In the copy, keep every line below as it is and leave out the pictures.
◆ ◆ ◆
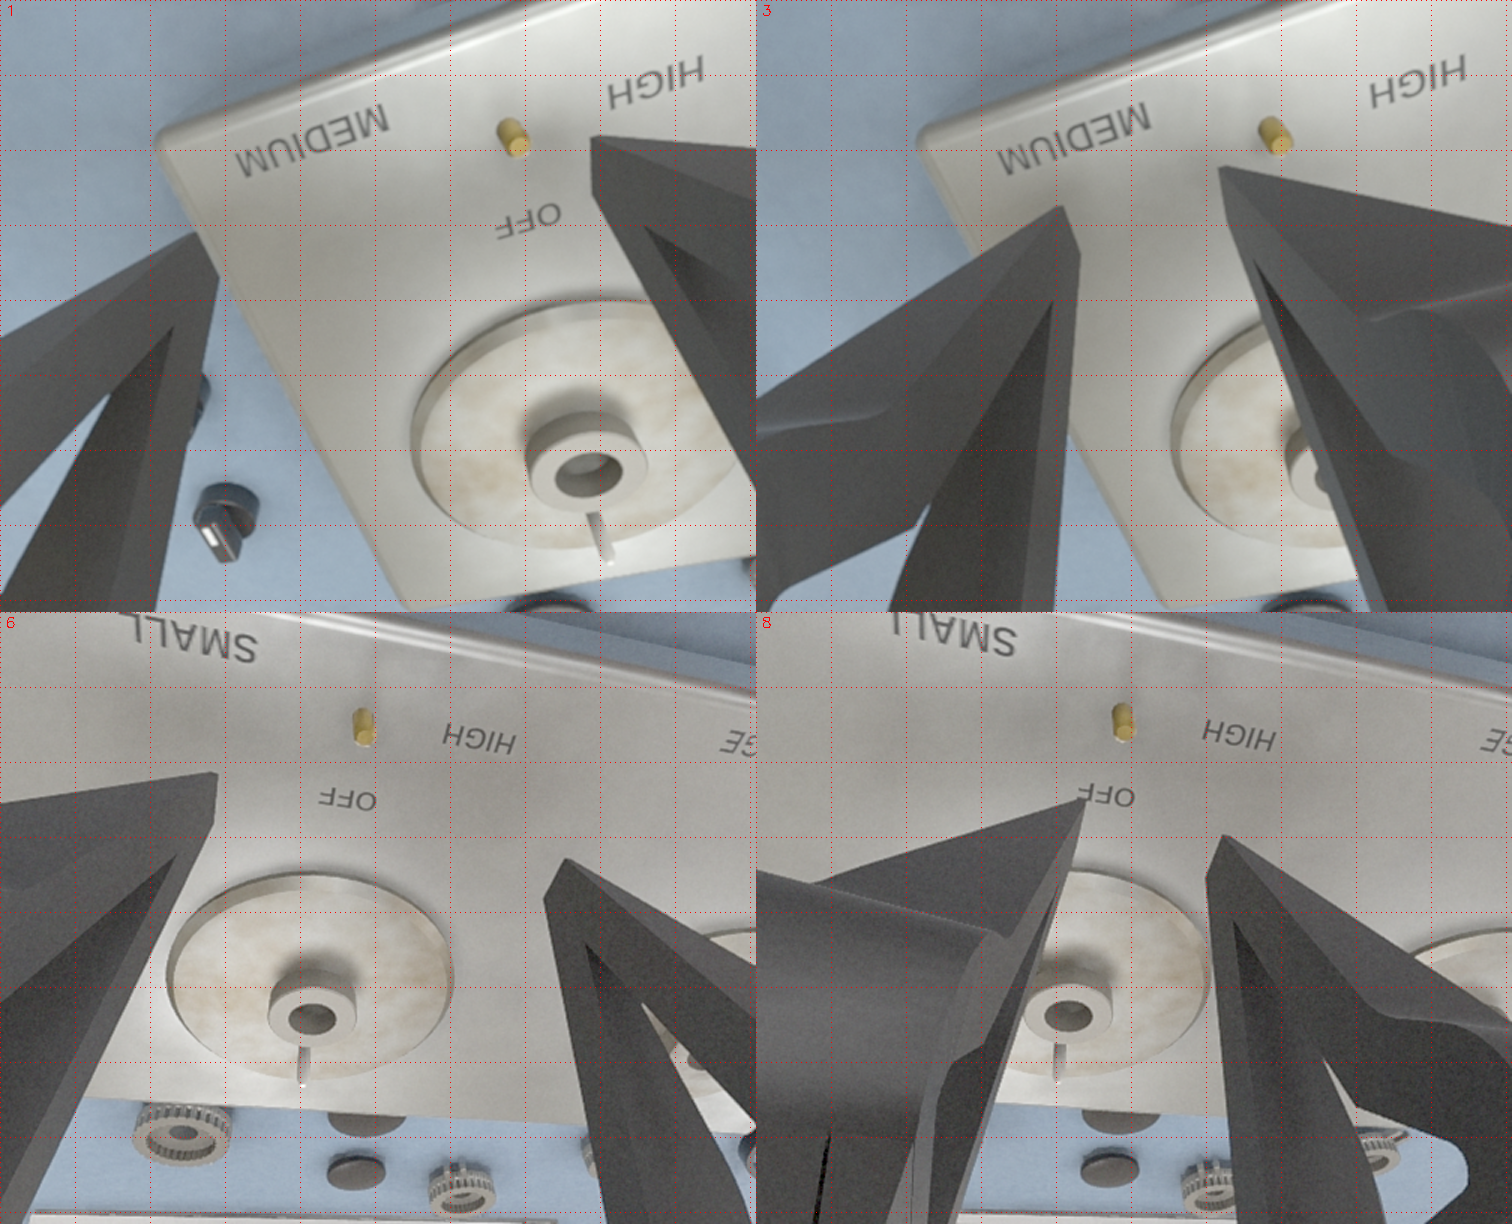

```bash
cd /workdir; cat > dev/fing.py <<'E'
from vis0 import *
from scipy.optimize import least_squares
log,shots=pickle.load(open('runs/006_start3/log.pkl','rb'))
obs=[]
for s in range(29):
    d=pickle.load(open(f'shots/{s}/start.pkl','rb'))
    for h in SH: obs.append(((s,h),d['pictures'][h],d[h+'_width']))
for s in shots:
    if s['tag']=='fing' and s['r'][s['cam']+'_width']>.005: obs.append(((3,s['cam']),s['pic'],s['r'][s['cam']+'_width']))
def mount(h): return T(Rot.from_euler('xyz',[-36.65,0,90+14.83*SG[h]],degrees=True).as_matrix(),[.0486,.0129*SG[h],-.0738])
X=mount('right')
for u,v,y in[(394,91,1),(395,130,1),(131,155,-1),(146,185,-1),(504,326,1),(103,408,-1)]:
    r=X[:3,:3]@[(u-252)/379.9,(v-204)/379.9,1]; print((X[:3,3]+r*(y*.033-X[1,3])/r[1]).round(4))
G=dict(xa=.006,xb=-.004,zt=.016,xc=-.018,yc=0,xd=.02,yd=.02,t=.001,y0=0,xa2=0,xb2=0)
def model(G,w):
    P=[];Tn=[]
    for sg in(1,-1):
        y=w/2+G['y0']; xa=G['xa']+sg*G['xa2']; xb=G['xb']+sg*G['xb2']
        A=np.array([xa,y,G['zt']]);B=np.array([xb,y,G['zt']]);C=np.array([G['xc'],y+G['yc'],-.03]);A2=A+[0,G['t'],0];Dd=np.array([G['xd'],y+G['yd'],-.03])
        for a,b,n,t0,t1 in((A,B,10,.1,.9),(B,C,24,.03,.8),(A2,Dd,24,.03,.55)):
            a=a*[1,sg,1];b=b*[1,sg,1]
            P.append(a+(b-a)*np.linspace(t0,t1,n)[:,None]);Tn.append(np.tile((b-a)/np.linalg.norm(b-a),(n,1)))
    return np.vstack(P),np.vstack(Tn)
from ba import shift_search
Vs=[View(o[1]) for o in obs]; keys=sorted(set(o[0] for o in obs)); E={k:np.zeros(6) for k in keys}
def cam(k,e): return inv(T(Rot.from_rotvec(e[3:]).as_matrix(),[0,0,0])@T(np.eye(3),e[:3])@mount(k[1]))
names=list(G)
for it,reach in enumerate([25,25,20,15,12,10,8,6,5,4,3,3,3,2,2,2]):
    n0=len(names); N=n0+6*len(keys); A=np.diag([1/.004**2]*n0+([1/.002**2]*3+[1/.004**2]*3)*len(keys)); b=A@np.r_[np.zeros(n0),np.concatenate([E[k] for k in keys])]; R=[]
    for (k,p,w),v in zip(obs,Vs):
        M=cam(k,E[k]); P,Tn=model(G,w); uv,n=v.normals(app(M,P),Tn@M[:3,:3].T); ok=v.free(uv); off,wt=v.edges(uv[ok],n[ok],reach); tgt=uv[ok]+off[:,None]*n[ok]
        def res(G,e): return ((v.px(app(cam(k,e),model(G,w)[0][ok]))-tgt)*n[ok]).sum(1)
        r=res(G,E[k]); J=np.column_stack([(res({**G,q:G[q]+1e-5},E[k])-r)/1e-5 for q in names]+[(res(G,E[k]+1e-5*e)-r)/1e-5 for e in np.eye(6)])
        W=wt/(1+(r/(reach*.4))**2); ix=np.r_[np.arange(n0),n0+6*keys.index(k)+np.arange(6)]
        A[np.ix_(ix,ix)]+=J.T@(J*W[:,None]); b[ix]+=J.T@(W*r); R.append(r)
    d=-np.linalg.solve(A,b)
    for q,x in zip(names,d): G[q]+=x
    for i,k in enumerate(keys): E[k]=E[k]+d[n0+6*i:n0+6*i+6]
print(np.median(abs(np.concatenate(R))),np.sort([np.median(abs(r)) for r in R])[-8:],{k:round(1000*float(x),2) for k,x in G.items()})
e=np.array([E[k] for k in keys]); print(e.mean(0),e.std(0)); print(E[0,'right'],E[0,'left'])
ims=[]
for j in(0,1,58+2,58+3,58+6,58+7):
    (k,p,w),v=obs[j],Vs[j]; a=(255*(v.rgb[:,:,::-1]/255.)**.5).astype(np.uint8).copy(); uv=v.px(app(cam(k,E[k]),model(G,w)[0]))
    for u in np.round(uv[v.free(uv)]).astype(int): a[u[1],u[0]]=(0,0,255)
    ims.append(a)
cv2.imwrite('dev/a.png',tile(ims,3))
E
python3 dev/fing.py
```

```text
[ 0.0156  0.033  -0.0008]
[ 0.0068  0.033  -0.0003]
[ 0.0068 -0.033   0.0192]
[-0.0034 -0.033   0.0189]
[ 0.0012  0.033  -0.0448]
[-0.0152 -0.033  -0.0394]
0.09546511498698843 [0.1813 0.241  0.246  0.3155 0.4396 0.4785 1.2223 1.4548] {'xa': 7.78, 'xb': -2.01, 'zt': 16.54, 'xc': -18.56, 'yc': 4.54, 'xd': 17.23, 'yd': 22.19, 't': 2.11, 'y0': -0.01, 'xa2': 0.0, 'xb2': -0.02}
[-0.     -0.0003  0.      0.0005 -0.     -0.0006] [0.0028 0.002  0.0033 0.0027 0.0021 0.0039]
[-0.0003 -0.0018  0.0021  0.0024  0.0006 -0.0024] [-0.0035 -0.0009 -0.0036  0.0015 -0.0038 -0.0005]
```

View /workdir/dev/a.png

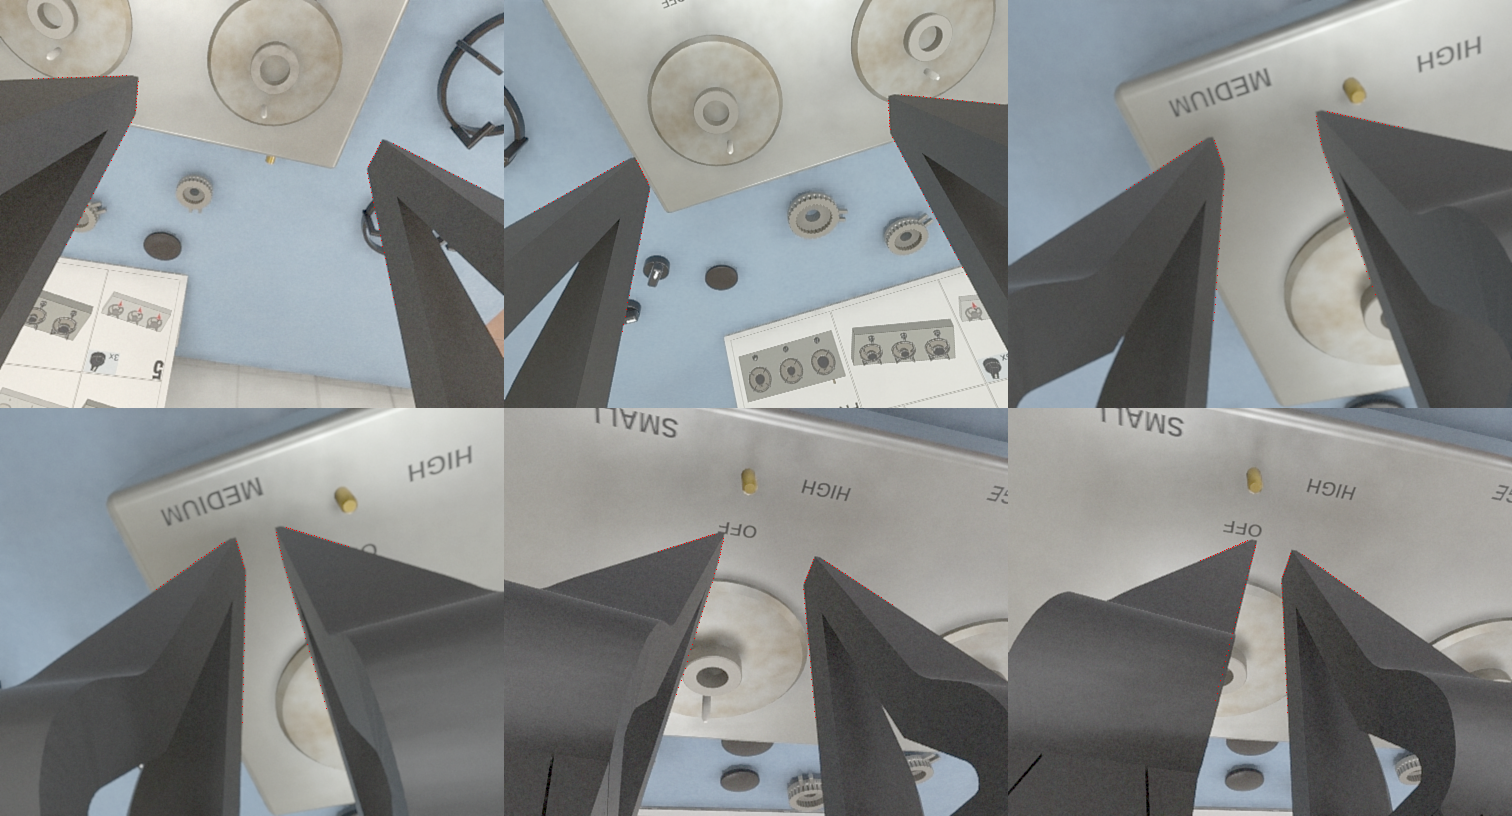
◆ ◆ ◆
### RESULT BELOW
```bash
cd /workdir; cat > dev/fing.py <<'E'
from vis0 import *
from scipy.optimize import least_squares
log,shots=pickle.load(open('runs/006_start3/log.pkl','rb'))
obs=[]
for s in range(29):
    d=pickle.load(open(f'shots/{s}/start.pkl','rb'))
    for h in SH: obs.append(((s,h),d['pictures'][h],d[h+'_width']))
for s in shots:
    if s['tag']=='fing' and s['r'][s['cam']+'_width']>.005: obs.append(((3,s['cam']),s['pic'],s['r'][s['cam']+'_width']))
def mount(h): return T(Rot.from_euler('xyz',[-36.65,0,90+14.83*SG[h]],degrees=True).as_matrix(),[.0486,.0129*SG[h],-.0738])
X=mount('right')
for u,v,y in[(394,91,1),(395,130,1),(131,155,-1),(146,185,-1),(504,326,1),(103,408,-1)]:
    r=X[:3,:3]@[(u-252)/379.9,(v-204)/379.9,1]; print((X[:3,3]+r*(y*.033-X[1,3])/r[1]).round(4))
G=dict(xa=.006,xb=-.004,zt=.016,xc=-.018,yc=0,xd=.02,yd=.02,t=.001,y0=0,xa2=0,xb2=0)
def model(G,w):
    P=[];Tn=[]
    for sg in(1,-1):
        y=w/2+G['y0']; xa=G['xa']+sg*G['xa2']; xb=G['xb']+sg*G['xb2']
        A=np.array([xa,y,G['zt']]);B=np.array([xb,y,G['zt']]);C=np.array([G['xc'],y+G['yc'],-.03]);A2=A+[0,G['t'],0];Dd=np.array([G['xd'],y+G['yd'],-.03])
        for a,b,n,t0,t1 in((A,B,10,.1,.9),(B,C,24,.03,.8),(A2,Dd,24,.03,.55)):
            a=a*[1,sg,1];b=b*[1,sg,1]
            P.append(a+(b-a)*np.linspace(t0,t1,n)[:,None]);Tn.append(np.tile((b-a)/np.linalg.norm(b-a),(n,1)))
    return np.vstack(P),np.vstack(Tn)
from ba import shift_search
Vs=[View(o[1]) for o in obs]; keys=sorted(set(o[0] for o in obs)); E={k:np.zeros(6) for k in keys}
def cam(k,e): return inv(T(Rot.from_rotvec(e[3:]).as_matrix(),[0,0,0])@T(np.eye(3),e[:3])@mount(k[1]))
names=list(G)
for it,reach in enumerate([25,25,20,15,12,10,8,6,5,4,3,3,3,2,2,2]):
    n0=len(names); N=n0+6*len(keys); A=np.diag([1/.004**2]*n0+([1/.002**2]*3+[1/.004**2]*3)*len(keys)); b=A@np.r_[np.zeros(n0),np.concatenate([E[k] for k in keys])]; R=[]
    for (k,p,w),v in zip(obs,Vs):
        M=cam(k,E[k]); P,Tn=model(G,w); uv,n=v.normals(app(M,P),Tn@M[:3,:3].T); ok=v.free(uv); off,wt=v.edges(uv[ok],n[ok],reach); tgt=uv[ok]+off[:,None]*n[ok]
        def res(G,e): return ((v.px(app(cam(k,e),model(G,w)[0][ok]))-tgt)*n[ok]).sum(1)
        r=res(G,E[k]); J=np.column_stack([(res({**G,q:G[q]+1e-5},E[k])-r)/1e-5 for q in names]+[(res(G,E[k]+1e-5*e)-r)/1e-5 for e in np.eye(6)])
        W=wt/(1+(r/(reach*.4))**2); ix=np.r_[np.arange(n0),n0+6*keys.index(k)+np.arange(6)]
        A[np.ix_(ix,ix)]+=J.T@(J*W[:,None]); b[ix]+=J.T@(W*r); R.append(r)
    d=-np.linalg.solve(A,b)
    for q,x in zip(names,d): G[q]+=x
    for i,k in enumerate(keys): E[k]=E[k]+d[n0+6*i:n0+6*i+6]
print(np.median(abs(np.concatenate(R))),np.sort([np.median(abs(r)) for r in R])[-8:],{k:round(1000*float(x),2) for k,x in G.items()})
e=np.array([E[k] for k in keys]); print(e.mean(0),e.std(0)); print(E[0,'right'],E[0,'left'])
ims=[]
for j in(0,1,58+2,58+3,58+6,58+7):
    (k,p,w),v=obs[j],Vs[j]; a=(255*(v.rgb[:,:,::-1]/255.)**.5).astype(np.uint8).copy(); uv=v.px(app(cam(k,E[k]),model(G,w)[0]))
    for u in np.round(uv[v.free(uv)]).astype(int): a[u[1],u[0]]=(0,0,255)
    ims.append(a)
cv2.imwrite('dev/a.png',tile(ims,3))
E
python3 dev/fing.py
```

```text
[ 0.0156  0.033  -0.0008]
[ 0.0068  0.033  -0.0003]
[ 0.0068 -0.033   0.0192]
[-0.0034 -0.033   0.0189]
[ 0.0012  0.033  -0.0448]
[-0.0152 -0.033  -0.0394]
0.09546511498698843 [0.1813 0.241  0.246  0.3155 0.4396 0.4785 1.2223 1.4548] {'xa': 7.78, 'xb': -2.01, 'zt': 16.54, 'xc': -18.56, 'yc': 4.54, 'xd': 17.23, 'yd': 22.19, 't': 2.11, 'y0': -0.01, 'xa2': 0.0, 'xb2': -0.02}
[-0.     -0.0003  0.      0.0005 -0.     -0.0006] [0.0028 0.002  0.0033 0.0027 0.0021 0.0039]
[-0.0003 -0.0018  0.0021  0.0024  0.0006 -0.0024] [-0.0035 -0.0009 -0.0036  0.0015 -0.0038 -0.0005]
```

View /workdir/dev/a.png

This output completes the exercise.